Paying for one of these pre-packaged national programs instead of performing (better yet, commissioning) a piece by a Northwest composer is the musical equivalent of buying Twinkies at a big box chain store instead of locally gathered honey at the farmer’s market. The latter is an investment in homegrown musical culture.

 If orchestras are going to survive, they need to be growing tomorrow’s audience by connecting listeners to the best serious orchestral music that’s being created today. Instead of giving the city a choice between one-time gimmicks and museum programming, why doesn’t every Eugene Symphony concert (and those of other classical organizations) feature at least one work by actual living, breathing creative artists, as orchestras did in Beethoven’s day, and as other arts institutions (dance companies, theaters, etc.) and visionary symphony music directors, such as the ESO’s own conductor laureate Marin Alsop, are doing all the time? (Alsop has also presented Play! to her Baltimore audiences, but in the context of a much broader look at contemporary composers.) That would certainly attract listeners who seek more than the comfort of the familiar in the arts — and mention national attention for boldness.

 Certainly programming isn’t the only thing — maybe not even the main thing — that needs to change. Venues, nontraditional audience outreach, presentation modes (e.g. multimedia), contextualizing (via lecture demos, art exhibits, etc.), partnerships with other arts and community institutions, flexibility of ensemble size and makeup, financial arrangements and maybe most of all ticket prices — they all have to be in the mix too. But success depends on creating a product that new audiences want to hear, and more than once. 
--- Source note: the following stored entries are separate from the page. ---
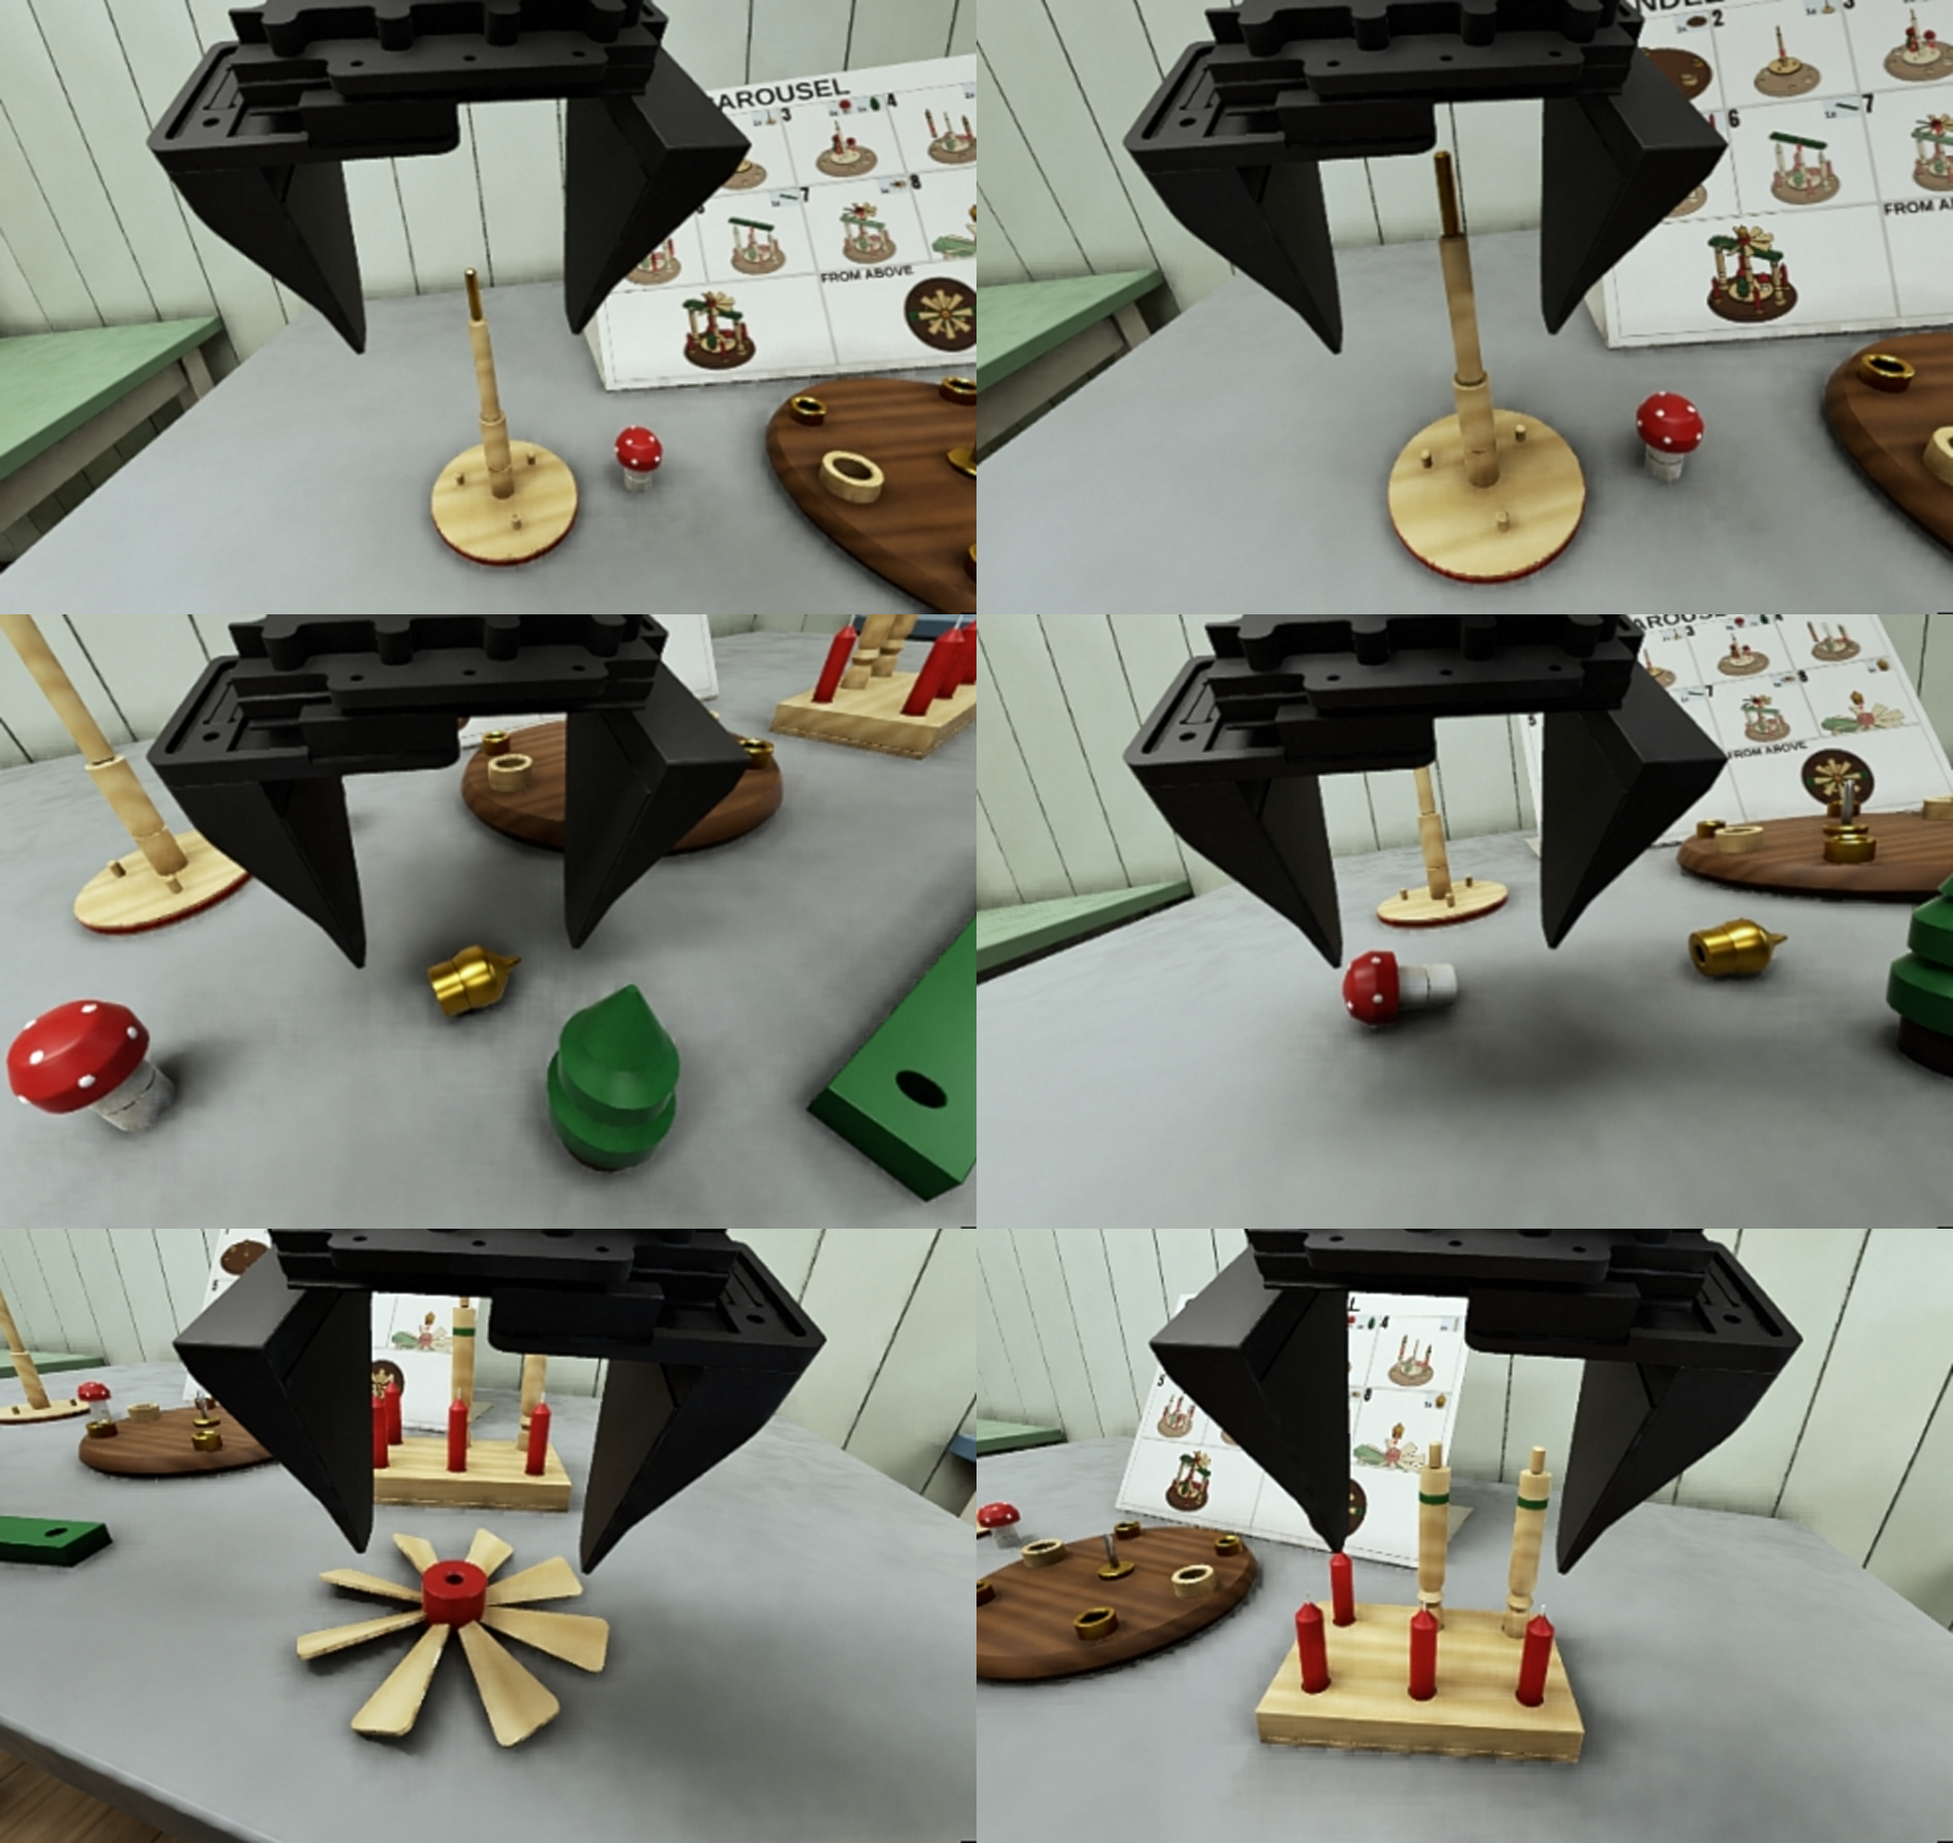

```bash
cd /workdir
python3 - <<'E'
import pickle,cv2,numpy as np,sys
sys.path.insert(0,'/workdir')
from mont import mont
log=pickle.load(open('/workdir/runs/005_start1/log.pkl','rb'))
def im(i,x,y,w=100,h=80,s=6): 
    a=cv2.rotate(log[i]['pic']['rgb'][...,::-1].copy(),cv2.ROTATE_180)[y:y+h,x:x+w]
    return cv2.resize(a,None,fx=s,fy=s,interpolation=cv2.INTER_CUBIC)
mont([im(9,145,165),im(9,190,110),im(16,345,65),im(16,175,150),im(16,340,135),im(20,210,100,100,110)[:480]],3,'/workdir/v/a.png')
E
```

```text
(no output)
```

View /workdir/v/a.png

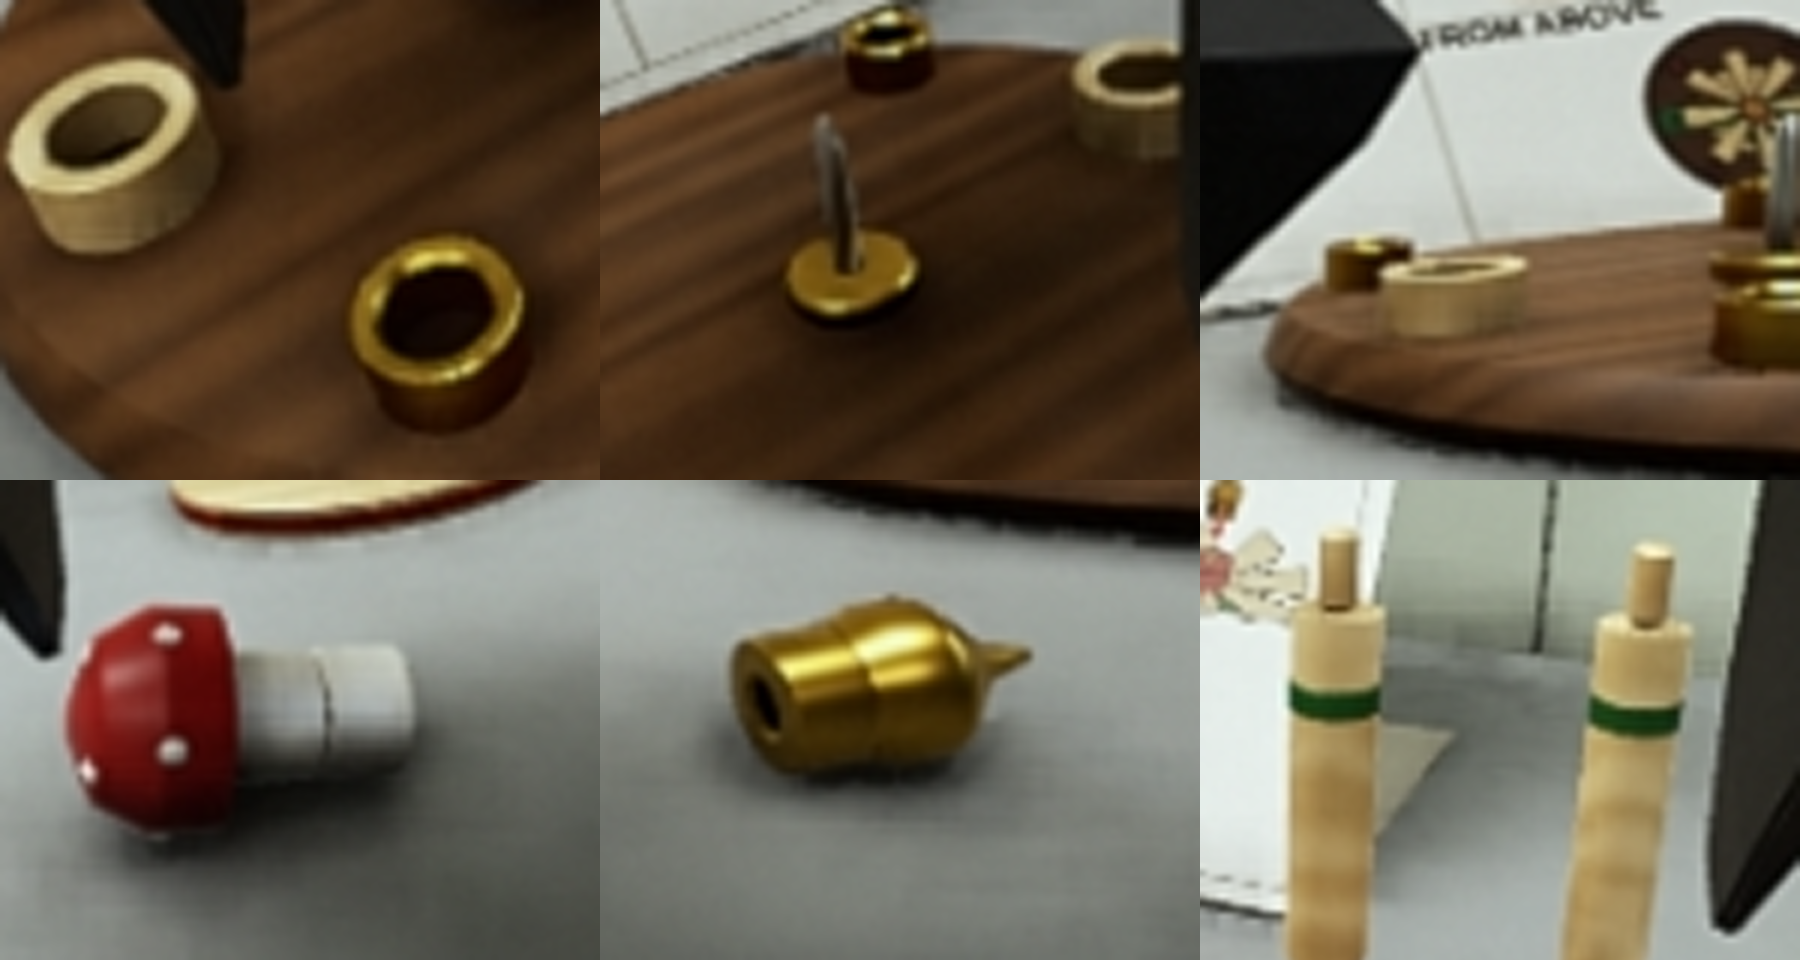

As Winberg notes, the ESO has, commendably, embarked on some of those promising other ways to reach new audiences, such as community partnerships. That makes Eugene’s orchestra an ideal institution to educate current and potential listeners, and make the case for serious contemporary orchestral music. In the long run, it’s in the orchestra’s own interest, as well as the community’s, to bring audiences the serious music of our own time and place. 

Brett Campbell writes for EW and other regional and national publications. He currently lives in Portland, but still spends time in Eugene.